Le travail licite, l’approche participative et la prédisposition du mouride à servir sa communauté ont été théorisés et éprouvés dès les prémices du mouridisme. C’est ce qui ressort des explications de Abdou Khadre Mbacké Ba qui nous reçoit dans sa librairie (Majalis) sise à Nord-foire (Dakar). “Lors de la construction de la grande mosquée de Diourbel, Serigne Touba a demandé à chaque disciple de contribuer à hauteur de 140 francs et exigé que chacun n’apporte que ce qu’il a gagné à la sueur de son front.
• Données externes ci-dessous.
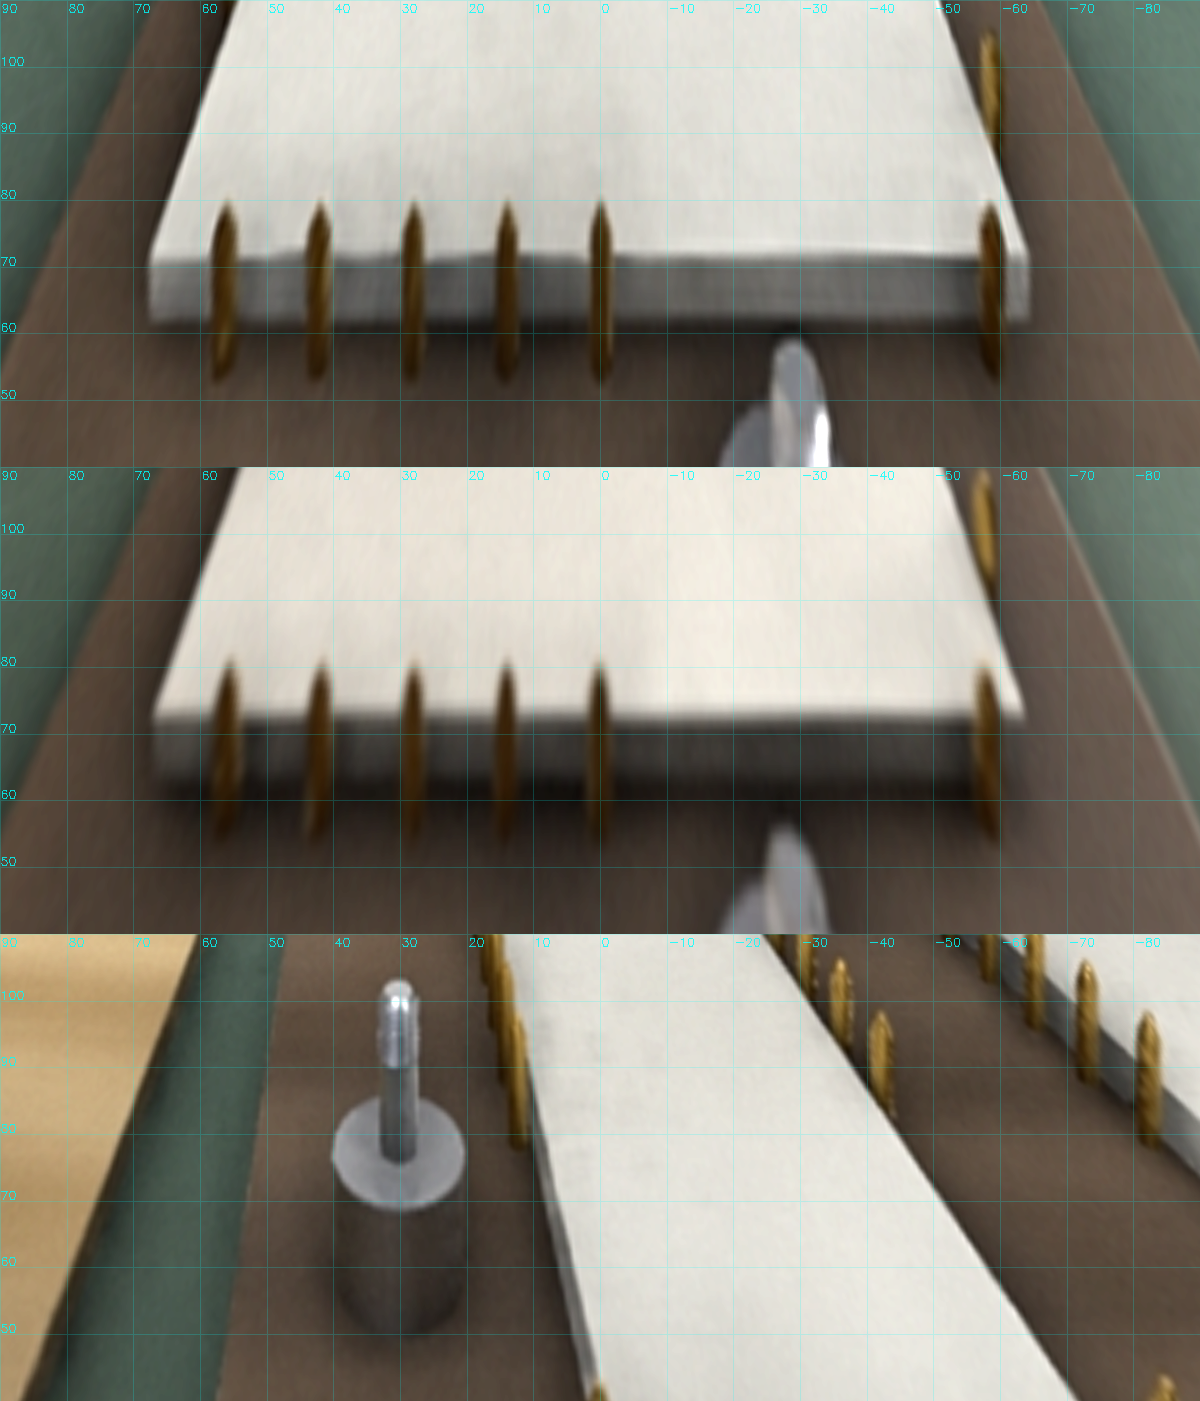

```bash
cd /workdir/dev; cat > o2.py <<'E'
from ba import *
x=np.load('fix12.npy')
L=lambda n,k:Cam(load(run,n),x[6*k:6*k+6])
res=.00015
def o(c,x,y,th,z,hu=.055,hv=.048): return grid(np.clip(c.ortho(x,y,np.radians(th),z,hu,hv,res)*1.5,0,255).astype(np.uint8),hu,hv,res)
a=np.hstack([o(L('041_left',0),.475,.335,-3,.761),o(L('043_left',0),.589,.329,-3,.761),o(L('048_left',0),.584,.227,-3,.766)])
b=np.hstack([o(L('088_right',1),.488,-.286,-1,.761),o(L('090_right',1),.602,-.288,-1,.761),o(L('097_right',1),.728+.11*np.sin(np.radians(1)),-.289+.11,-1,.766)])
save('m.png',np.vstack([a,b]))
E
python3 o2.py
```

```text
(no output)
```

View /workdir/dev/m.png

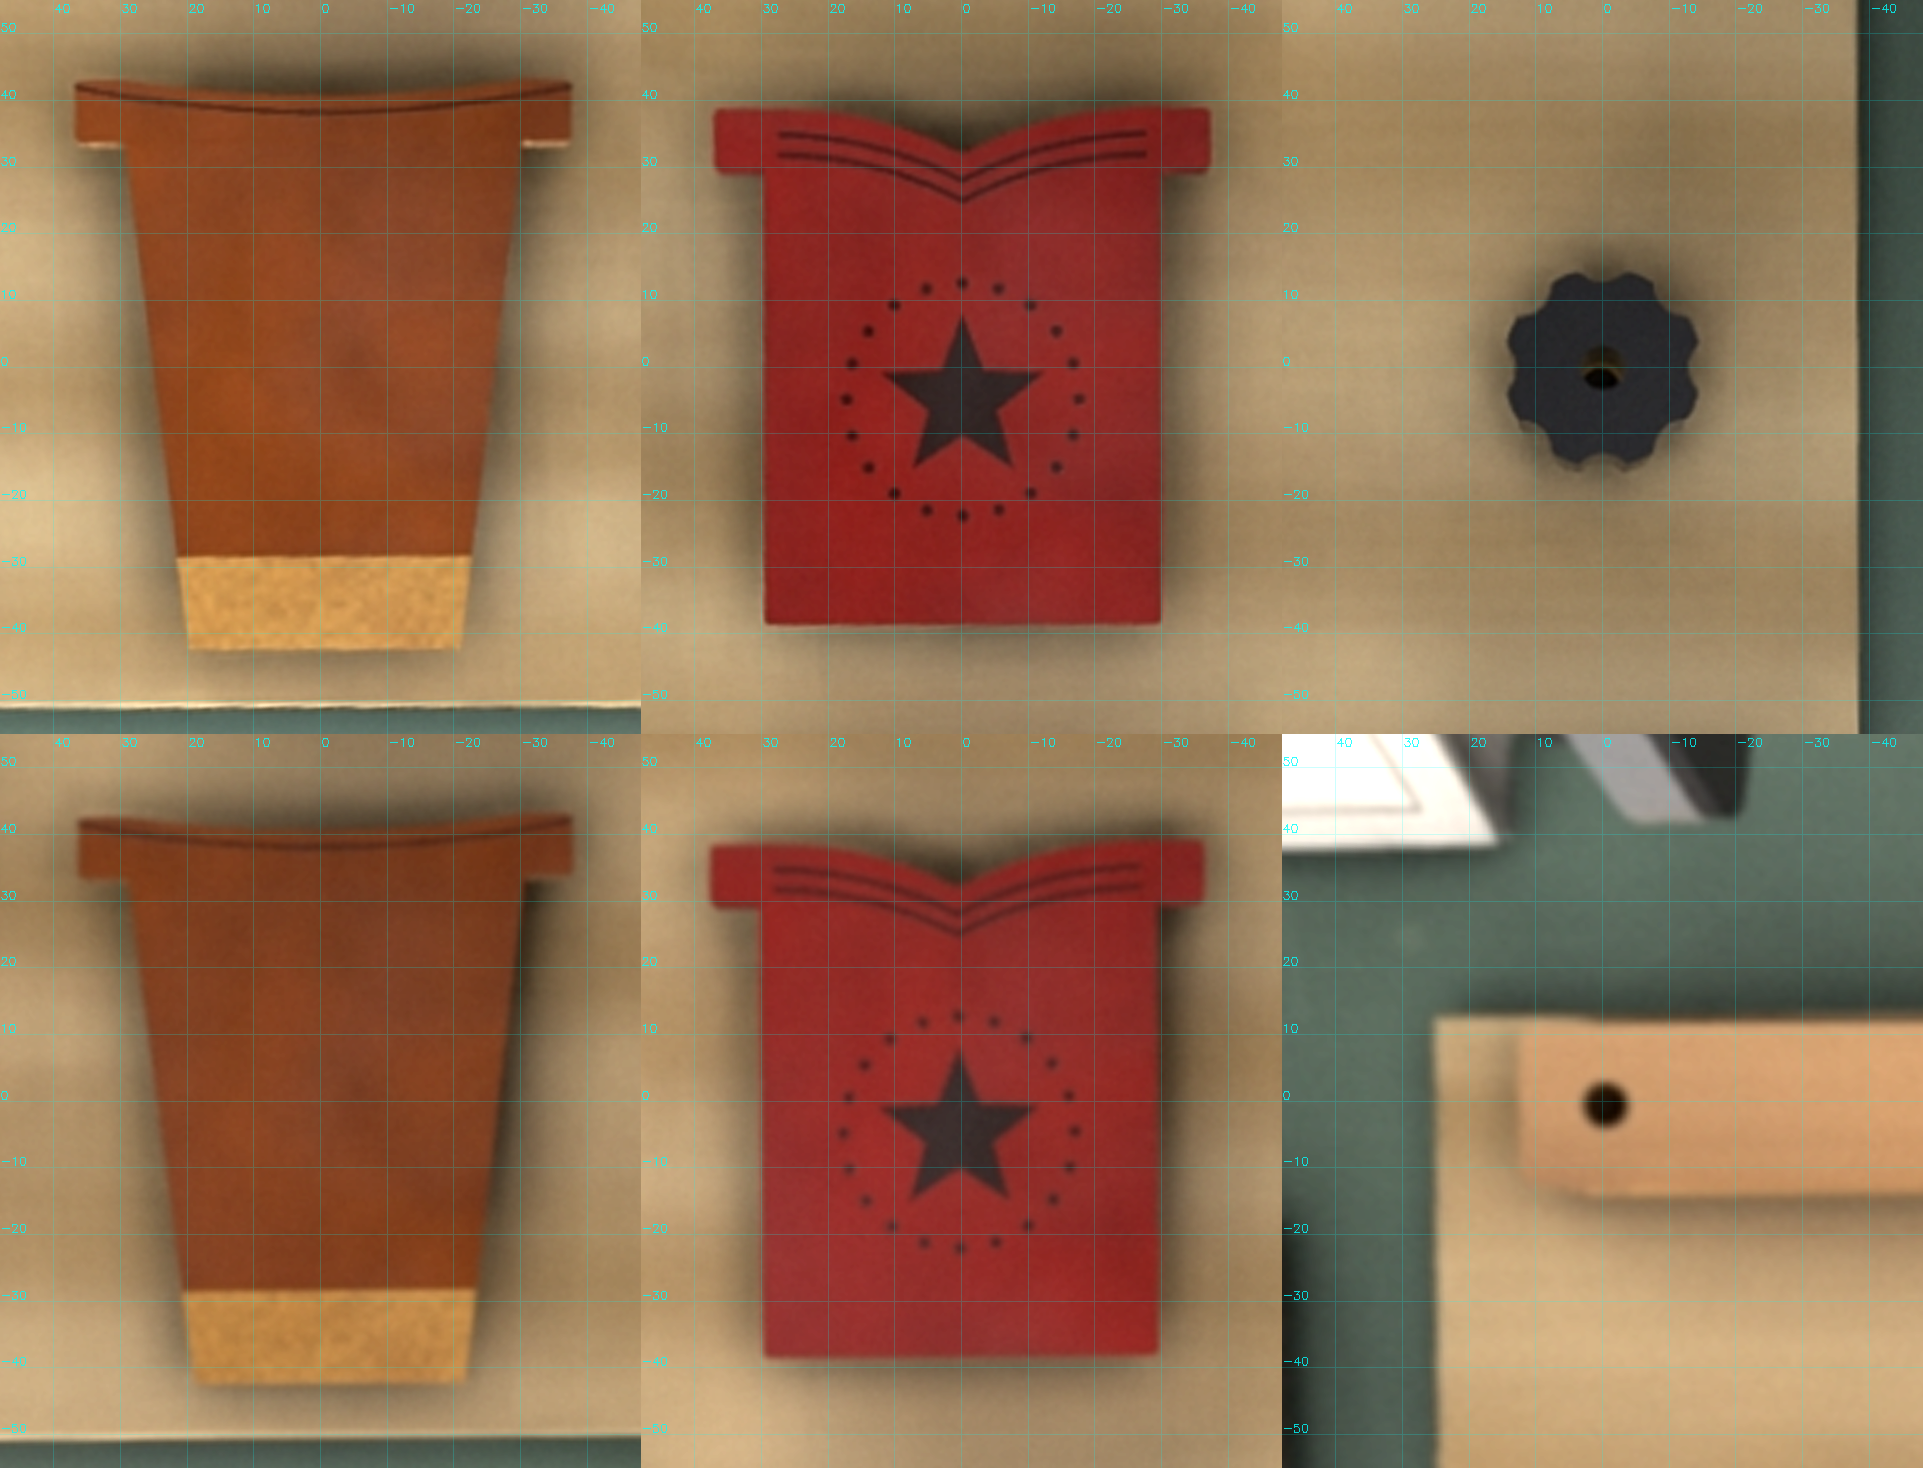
Il a ensuite exhorté les disciples à adopter ce modèle pour leurs projets futurs et à persévérer dans le travail pour préserver leur liberté et leur dignité”, rappelle-t- il.

Dans la participation pour le développement de la communauté, Abdou Khadre mentionne aussi l’adiya et en donne les conditions et la visée: “La réussite appartient en réalité au mouride véridique qui est au service du guide, lui porte un amour sincère et se dessaisit volontiers de ses biens pour lui. Cependant, avant de penser au adiya, le talibé doit d’abord payer ses dettes et donner le nécessaire pour ses parents et tous ceux qui sont sous sa responsabilité. Il faut aussi savoir que ce qui est donné est versé dans des projets de communauté ou utilisé pour soutenir les pauvres.”
Conscient que le monde du travail est sujet à des mutations, notre interlocuteur précise que “ le travail, malgré sa place centrale, doit être encadré par une quête préalable du savoir utile et de l’observation des règles de bonne conduite. Tout ce qui est illicite au sens de l’islam doit être évité”.